El peregrino de la Virgen en Medjugorje llora y expía sus pecados, llora por no ser aceptado en el matrimonio o en la familia. Muchos en los confesionarios, lloran porque sienten que están lejos de aquello que puede ser y es su consuelo y esperanza. Eso es bueno. Es bueno que el hombre rasgue su corazón y no sus vestiduras. Es bueno que la conciencia arranque lágrimas y desahoguemos todo lo que nos asfixia y hunde. Ese llanto no es desesperación - lejos de eso - es un llanto que abre la puerta a Jesús. Ese llanto es una alegre canción regada con las lágrimas de la gracia de Dios.

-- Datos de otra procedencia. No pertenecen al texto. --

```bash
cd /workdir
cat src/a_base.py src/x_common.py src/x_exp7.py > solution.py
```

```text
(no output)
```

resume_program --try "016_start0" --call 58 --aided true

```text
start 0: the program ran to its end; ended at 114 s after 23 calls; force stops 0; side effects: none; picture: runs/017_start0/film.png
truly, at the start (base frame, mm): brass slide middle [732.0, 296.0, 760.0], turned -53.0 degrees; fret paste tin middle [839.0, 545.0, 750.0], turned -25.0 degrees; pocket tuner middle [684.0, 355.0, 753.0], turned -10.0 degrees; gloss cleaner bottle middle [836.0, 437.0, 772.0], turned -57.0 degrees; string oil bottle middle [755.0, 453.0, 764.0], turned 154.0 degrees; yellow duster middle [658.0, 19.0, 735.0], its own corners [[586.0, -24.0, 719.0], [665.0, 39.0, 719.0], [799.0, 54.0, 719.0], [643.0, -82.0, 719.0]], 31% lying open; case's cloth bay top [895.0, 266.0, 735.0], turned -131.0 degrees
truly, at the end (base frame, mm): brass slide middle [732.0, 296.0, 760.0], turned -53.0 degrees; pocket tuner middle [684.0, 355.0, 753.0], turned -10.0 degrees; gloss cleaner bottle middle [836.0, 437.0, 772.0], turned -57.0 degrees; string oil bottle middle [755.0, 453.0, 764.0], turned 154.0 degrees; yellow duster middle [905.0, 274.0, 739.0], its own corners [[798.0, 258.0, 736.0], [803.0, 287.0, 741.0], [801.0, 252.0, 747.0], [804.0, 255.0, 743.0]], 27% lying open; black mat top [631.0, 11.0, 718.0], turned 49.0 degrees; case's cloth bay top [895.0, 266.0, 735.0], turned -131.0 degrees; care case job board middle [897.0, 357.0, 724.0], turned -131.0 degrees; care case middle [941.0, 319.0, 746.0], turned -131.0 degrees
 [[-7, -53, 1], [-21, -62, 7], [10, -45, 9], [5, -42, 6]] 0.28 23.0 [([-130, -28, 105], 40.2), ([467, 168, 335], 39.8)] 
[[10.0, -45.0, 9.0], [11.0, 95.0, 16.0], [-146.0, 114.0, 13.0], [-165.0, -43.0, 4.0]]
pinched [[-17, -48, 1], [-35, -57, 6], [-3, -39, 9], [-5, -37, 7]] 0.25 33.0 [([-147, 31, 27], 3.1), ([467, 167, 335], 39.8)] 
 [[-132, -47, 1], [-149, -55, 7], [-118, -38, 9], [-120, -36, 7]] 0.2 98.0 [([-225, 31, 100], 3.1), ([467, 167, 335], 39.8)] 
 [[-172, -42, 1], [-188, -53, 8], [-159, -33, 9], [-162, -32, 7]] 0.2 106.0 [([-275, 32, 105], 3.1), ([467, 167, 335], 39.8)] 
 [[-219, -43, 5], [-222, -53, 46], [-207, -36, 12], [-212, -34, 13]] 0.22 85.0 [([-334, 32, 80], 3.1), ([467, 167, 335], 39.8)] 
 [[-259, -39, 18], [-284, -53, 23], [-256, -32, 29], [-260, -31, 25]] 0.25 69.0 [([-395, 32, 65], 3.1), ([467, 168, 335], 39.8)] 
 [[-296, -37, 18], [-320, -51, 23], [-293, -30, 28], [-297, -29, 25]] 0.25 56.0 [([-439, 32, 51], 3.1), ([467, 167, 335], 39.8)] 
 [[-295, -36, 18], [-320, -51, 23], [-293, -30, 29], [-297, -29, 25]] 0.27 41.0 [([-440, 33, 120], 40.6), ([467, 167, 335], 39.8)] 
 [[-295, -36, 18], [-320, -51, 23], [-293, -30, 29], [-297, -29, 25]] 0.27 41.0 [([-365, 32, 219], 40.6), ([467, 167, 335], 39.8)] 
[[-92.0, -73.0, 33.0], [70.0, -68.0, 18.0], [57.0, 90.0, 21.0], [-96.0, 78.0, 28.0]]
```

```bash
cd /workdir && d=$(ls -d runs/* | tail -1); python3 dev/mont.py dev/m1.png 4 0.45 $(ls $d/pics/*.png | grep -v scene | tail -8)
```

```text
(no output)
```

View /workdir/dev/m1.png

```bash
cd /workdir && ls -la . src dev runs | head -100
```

Que nuestro llanto en este tiempo surja por las almas que no saben llorar. En nuestro rostro, con lágrimas llenas de la oración, borramos también las culpas ajenas. El cristiano es responsable del mundo. Cada uno de nosotros ha sido llamado a clamar por aquellos que no lo hacen o por aquellos que no han recibido ese don. La Virgen se siente alegre cuando nos encontramos en el camino que Jesús hizo transitable. Convirtámonos totalmente en hijos de la Virgen e íntimos de Jesús porque Ella nos llama a eso a través de sus apariciones.